Murray Benham, spokesperson for the Association of Community Health Councils for England and Wales – also being abolished – said the gap meant that some areas would be without adequate help with complaints and that services, such as accident and emergency departments, would go unmonitored through much of the winter.

‘Effectively, in communities all over the country, CHCs will be closing their doors and that will be it,’ said Mr Benham. ‘If you have a complaint, how will you know who to turn to?’

He feared that the skills and experience of the 700 CHC staff being made redundant, as well as the 5,000 volunteers who will also lose their posts, could be lost to the NHS.

ACHCEW is also concerned that the government has reneged on its commitment to ensure ‘one-stop shops’ for complaints in every area and that the £34m funding for patient forums will be insufficient. But the Commission for Patient and Public Involvement in Health, set up to replace the CHC network, insists the new arrangements will improve accountability and representation. Chaired by Sharon Grant, widow of the late Labour MP Bernie Grant, the commission aims to involve previously marginalised groups.

A spokesperson said the commission hoped most patient forums would be running by December but commissioners were talking to the Department of Health about interim help to bridge the gap.
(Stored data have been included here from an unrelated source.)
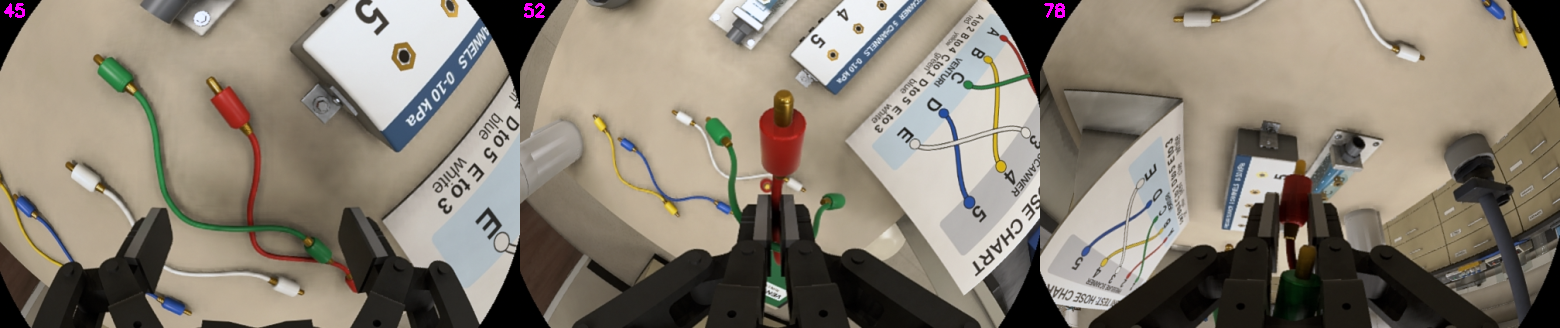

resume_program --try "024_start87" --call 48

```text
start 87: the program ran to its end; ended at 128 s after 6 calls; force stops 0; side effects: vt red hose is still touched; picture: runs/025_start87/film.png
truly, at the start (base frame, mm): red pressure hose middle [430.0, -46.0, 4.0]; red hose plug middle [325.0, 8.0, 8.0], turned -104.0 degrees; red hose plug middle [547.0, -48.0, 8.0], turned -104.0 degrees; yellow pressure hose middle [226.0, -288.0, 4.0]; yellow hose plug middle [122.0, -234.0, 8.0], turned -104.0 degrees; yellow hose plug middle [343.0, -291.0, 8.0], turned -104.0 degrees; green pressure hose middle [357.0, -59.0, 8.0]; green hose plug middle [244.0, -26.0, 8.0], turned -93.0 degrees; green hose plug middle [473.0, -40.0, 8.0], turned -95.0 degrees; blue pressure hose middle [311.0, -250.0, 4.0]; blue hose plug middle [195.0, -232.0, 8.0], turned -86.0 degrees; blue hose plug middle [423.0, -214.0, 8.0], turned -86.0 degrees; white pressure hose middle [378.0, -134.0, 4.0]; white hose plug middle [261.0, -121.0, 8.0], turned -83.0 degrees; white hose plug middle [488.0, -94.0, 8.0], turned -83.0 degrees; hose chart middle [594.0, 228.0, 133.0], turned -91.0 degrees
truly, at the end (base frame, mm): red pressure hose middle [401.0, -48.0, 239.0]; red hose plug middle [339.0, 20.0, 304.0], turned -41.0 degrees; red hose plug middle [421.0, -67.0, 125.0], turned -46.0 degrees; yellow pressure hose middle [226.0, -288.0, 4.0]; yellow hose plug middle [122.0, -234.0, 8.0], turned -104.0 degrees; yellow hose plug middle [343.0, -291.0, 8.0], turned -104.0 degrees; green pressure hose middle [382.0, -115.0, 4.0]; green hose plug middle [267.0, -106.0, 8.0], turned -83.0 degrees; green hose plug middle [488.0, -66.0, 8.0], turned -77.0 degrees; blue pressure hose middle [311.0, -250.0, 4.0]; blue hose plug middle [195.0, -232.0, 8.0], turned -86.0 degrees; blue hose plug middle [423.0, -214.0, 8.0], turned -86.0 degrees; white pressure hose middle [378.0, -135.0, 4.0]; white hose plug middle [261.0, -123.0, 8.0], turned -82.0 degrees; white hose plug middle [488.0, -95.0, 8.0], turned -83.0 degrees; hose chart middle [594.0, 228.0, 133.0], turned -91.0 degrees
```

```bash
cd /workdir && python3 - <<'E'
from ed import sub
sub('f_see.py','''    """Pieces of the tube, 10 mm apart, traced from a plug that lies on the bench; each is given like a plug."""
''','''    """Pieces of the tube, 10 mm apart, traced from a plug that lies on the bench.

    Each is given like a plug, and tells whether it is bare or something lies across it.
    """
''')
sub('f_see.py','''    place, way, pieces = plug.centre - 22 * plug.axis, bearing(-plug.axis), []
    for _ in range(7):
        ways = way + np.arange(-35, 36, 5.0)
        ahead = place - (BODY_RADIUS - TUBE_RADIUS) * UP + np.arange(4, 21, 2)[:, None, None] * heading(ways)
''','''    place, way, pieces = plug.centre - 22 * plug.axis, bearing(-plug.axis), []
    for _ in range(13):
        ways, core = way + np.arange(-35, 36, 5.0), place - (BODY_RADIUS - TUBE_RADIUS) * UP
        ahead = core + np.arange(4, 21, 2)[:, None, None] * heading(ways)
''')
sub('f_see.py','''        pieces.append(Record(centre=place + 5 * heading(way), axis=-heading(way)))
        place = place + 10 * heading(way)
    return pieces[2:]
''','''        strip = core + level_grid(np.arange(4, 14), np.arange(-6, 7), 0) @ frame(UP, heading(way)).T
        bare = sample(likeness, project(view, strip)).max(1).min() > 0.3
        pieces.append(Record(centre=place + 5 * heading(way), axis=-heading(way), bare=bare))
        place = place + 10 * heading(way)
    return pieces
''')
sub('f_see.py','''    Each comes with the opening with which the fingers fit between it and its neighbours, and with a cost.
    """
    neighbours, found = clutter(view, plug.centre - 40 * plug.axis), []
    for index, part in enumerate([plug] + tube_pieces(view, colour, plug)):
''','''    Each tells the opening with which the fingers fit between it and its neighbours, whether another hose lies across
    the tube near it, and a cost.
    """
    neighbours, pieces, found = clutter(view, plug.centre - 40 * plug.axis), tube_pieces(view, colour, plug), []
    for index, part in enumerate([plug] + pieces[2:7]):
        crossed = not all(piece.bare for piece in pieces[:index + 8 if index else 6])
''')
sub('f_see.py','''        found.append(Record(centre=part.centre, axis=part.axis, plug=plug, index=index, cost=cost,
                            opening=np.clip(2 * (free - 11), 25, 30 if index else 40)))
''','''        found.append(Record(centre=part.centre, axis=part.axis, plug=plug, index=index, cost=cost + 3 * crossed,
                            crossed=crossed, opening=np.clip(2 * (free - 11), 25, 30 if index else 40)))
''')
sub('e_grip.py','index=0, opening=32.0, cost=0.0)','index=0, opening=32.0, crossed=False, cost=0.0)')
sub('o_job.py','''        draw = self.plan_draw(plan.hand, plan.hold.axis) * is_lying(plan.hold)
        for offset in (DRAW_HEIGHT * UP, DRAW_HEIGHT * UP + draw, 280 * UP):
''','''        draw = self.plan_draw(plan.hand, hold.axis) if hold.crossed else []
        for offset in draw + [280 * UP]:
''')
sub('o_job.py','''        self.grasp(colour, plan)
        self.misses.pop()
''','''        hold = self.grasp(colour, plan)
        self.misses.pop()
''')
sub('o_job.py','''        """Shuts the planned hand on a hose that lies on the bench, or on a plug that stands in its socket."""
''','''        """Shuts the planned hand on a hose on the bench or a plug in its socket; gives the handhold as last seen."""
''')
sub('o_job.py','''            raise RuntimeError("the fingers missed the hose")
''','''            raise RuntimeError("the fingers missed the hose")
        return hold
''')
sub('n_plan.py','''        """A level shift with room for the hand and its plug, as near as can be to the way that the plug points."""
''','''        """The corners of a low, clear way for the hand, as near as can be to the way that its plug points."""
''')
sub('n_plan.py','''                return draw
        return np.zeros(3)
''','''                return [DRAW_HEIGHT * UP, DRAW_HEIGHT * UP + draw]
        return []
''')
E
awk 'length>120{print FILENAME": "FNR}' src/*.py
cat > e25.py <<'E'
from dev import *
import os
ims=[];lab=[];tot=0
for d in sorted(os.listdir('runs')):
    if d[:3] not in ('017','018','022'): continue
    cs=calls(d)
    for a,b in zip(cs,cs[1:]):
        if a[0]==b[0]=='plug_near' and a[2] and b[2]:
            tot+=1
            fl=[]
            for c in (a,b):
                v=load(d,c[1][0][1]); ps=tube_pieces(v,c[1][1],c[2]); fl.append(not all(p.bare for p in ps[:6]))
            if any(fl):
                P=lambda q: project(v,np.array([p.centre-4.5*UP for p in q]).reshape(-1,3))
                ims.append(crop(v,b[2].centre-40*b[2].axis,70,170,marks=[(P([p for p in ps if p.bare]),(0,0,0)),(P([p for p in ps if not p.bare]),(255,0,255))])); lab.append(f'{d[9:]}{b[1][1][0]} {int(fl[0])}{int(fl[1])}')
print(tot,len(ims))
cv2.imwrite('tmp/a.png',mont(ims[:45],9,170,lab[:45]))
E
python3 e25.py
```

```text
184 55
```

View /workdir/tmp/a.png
They were confident funding would be adequate.

‘It is going to be a much more comprehensive system putting patients at the heart of what is going on,’ he said. ‘It will be bigger, better and more robust than CHCs were able to be.’

However, the commission is ‘very concerned’ at health secretary Alan Milburn’s announcement that foundation trusts will not have patient forums.

Welsh community health councils and Scottish local health councils remain in place.

Wendy Moore

accent on accountability

  • The Commission for Patient and Public Involvement in Health will have national, regional and local layers, replacing CHCs and ACHCEW.
  • At local level, patient and public forums will be set up in all primary care trusts and NHS trusts with inspection and representation powers.
  • Formal partnerships with local networks, possibly involving voluntary sector bodies, will support forums.
  • The system will be independent of the in-house trust-based Patient Advice and Liaison Services (PALS).
  • Patient forums will commission or provide independent complaints advocacy services to assist people to make complaints.